Foundations. Now they come in 300m, and with extra beef!
 
first one's the bottom guardrail tie post dealieo in the floor
second's the double 2x10 it'll eventually support
third's the basement, just knocked some of those bricks outta there that day
fourth, couple plates I found in the dirt, '74, iirc
fifth, spent some time turning dirt, didn't bother lifting any without the conveyor together yet

photo35905.jpg


photo35906.jpg


photo35907.jpg


photo35908.jpg


photo35910.jpg
 
okay, way overdue update
got the conveyor belt thing up and going, didn't work worth shit, dirt just fell off the back end
ground froze and I stopped digging

photo36584.jpg


photo36585.jpg


photo54180.jpg
 
all righty, got a piece of wood all cut up, iirc that's pine, there's 120 rings in it by my count, meaning that the middle ones had to have been at least from the late 1700s, possibly older with how there wasn't any bark on any of the corners of the board
just fucking nuts when you think about it.
couple newspapers I found pasted to some of the framing

got the insulation and all torn out, that section of wall is actually really nice apart from having no sill plate, I'd just toss a footer underneath it and run it with new siding if the wall in the room where I'm standing weren't such shit
last pic is showing why I hate fiberglass, mice might tunnel alongside foamboard when you leave them enough room in the wall cavity, but they won't soak it in piss and shit

20210308_153424.jpeg


20210226_150933.jpeg


20210226_150949.jpeg


20210312_142638.jpeg


20210317_125635.jpeg
 
tore up the kitchen floor and took the drywall off the wall (1992 date code) in the earlier picture with the insulation, this is that same area
they'd had the normal 3/4 t&g boards with that green asphalt flooring, then they had riser boards for some reason, then more 3/4 t&g with linoleum on that, then atop all that they put vinyl. The torn out section was 3/4 high density OSB subfloor, and a couple layers of 1/4" ply atop some 1/4" masonite strips, all of it had gotten wet for a very long time and was mushy
that pvc pipe was the sink drain, it had primer and glue on it but it wasn't hooked up to the tee on that end, it drained to the septic at the missing end where the insulated water pipes kick up
the laundry was in the garage where I'm standing in this picture, that also drained down that pvc pipe
you can imagine a lot of water went into the basement from that but they don't seem to have ever fixed it, just let it rot

next picture is my haul of $3/bag cement, 15 bags is all the 773 will lift before falling on its face, so I had to repallet it all and there's still 3/4 a pallet on the truck waiting for the yard to dry enough for the skidsteer to not immediately high center
the woodstove that burns oh so much rotten trash, and my grandpa's wheelbarrow of all riveted construction. Predates commercial-scale welding apparently.
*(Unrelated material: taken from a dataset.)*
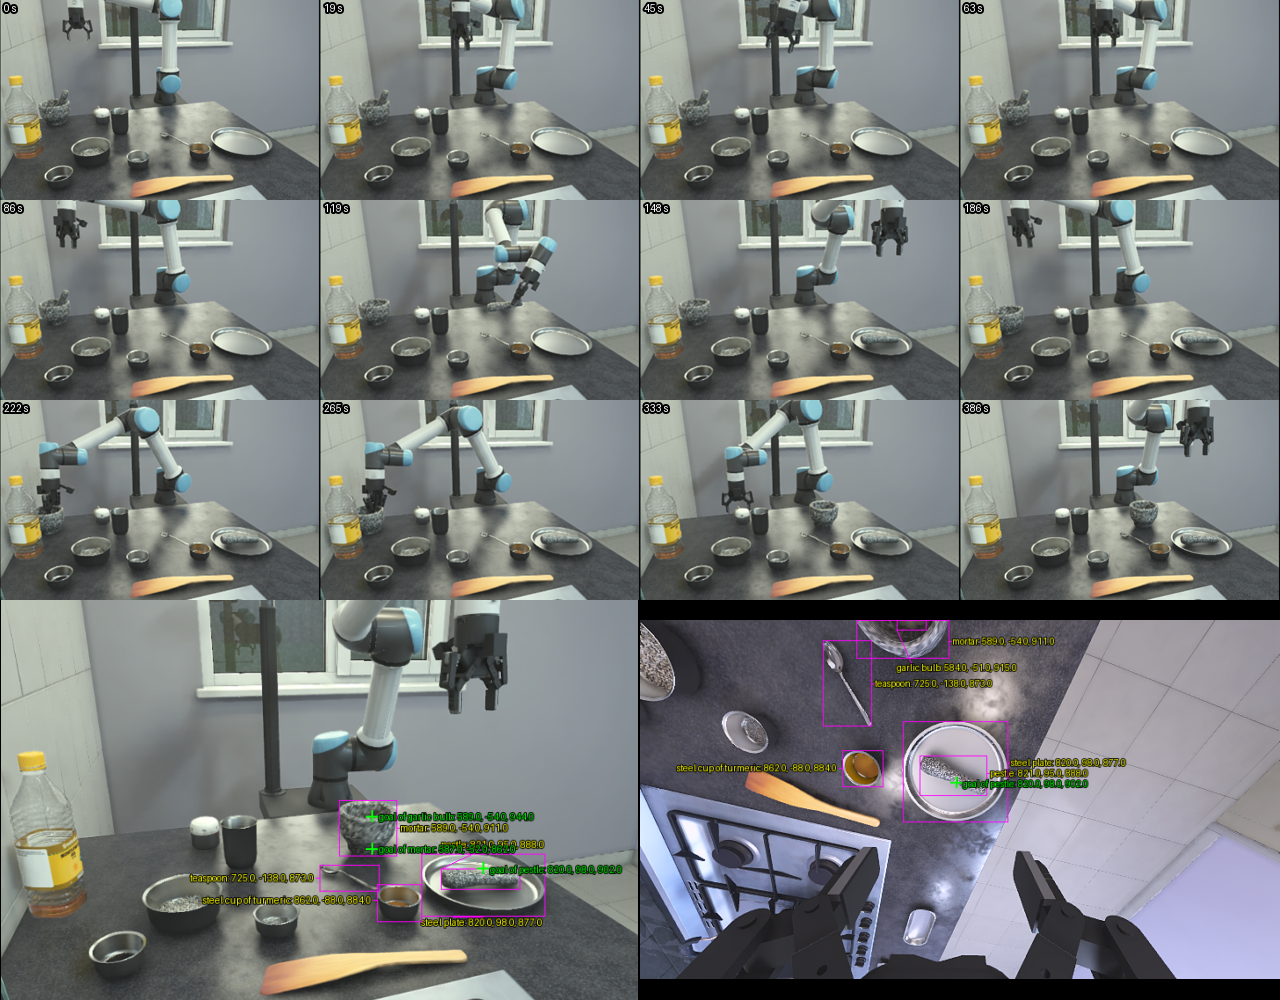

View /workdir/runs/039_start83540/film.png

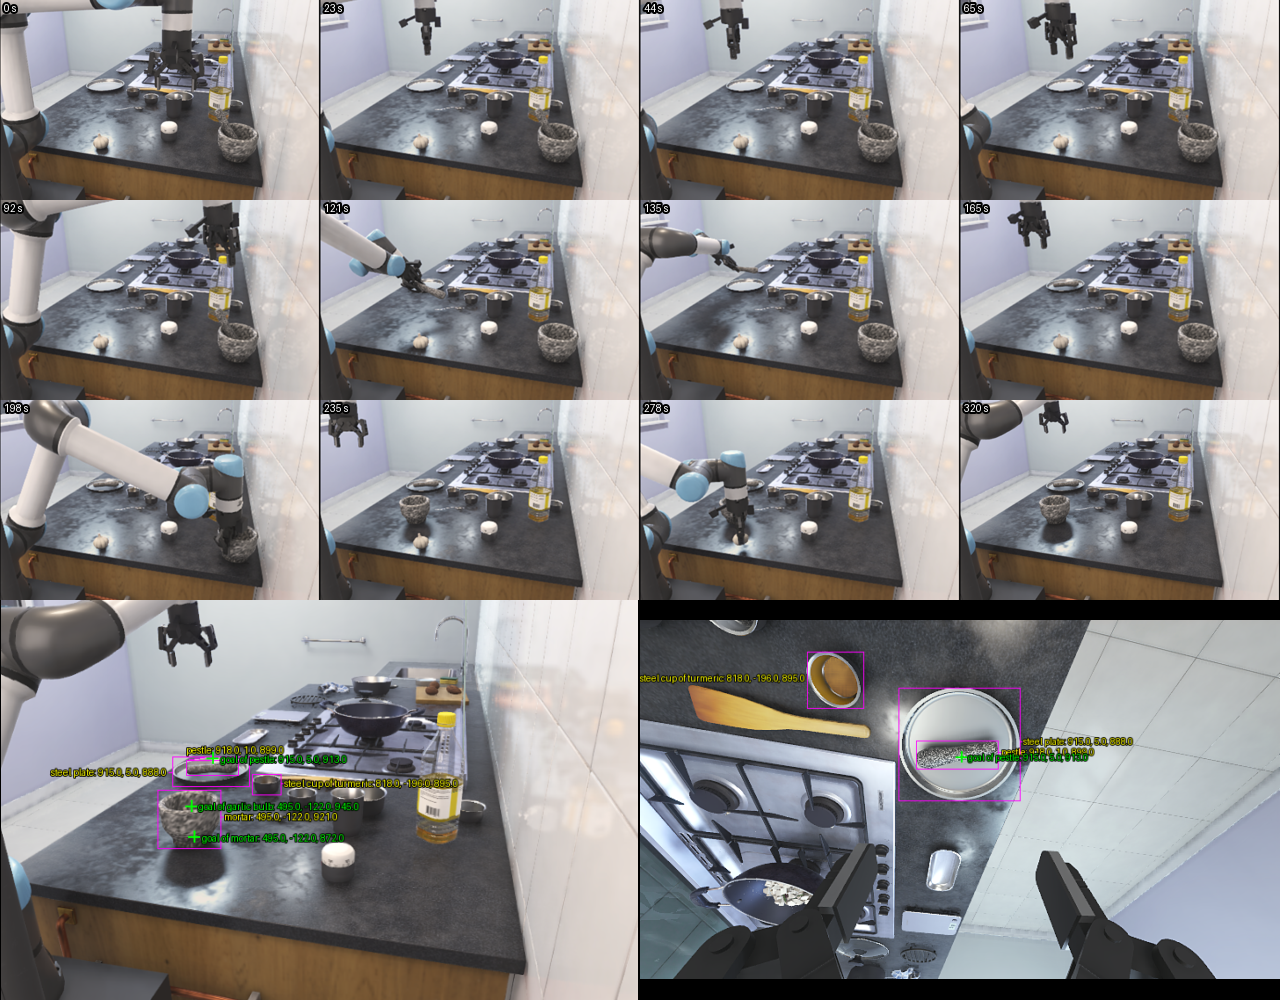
next is a chisel plow that came with the place, might have to get that going for some use in my yard grading extravaganza that'll be coming along at some point.
there's also a shitton of disk sections so I can toss together a disk pretty easily too

dunno what this antique is, I'd imagine some sort of deal that acts like a disk, but with less turning of the dirt? there's a bunch more of the springy leaf spring fingers throughout the yard. I ain't no antique farmer.

finally one of my favorite shit that the house came with that I didn't even notice until months after I bought the place, an isetta
and what I think is a stock tank heater, put fire in it and it can be submerged with the flue (extended up of course) handling breathing for the fire

20210322_113230.jpeg


20210322_163357.jpeg


20210321_145040.jpeg


20210321_145007.jpeg


20210321_144108.jpeg
 
Leaf spring thing is a spring tooth. I've pulled one behind a disc but I'm also not a farmer and don't know wtf I was doing.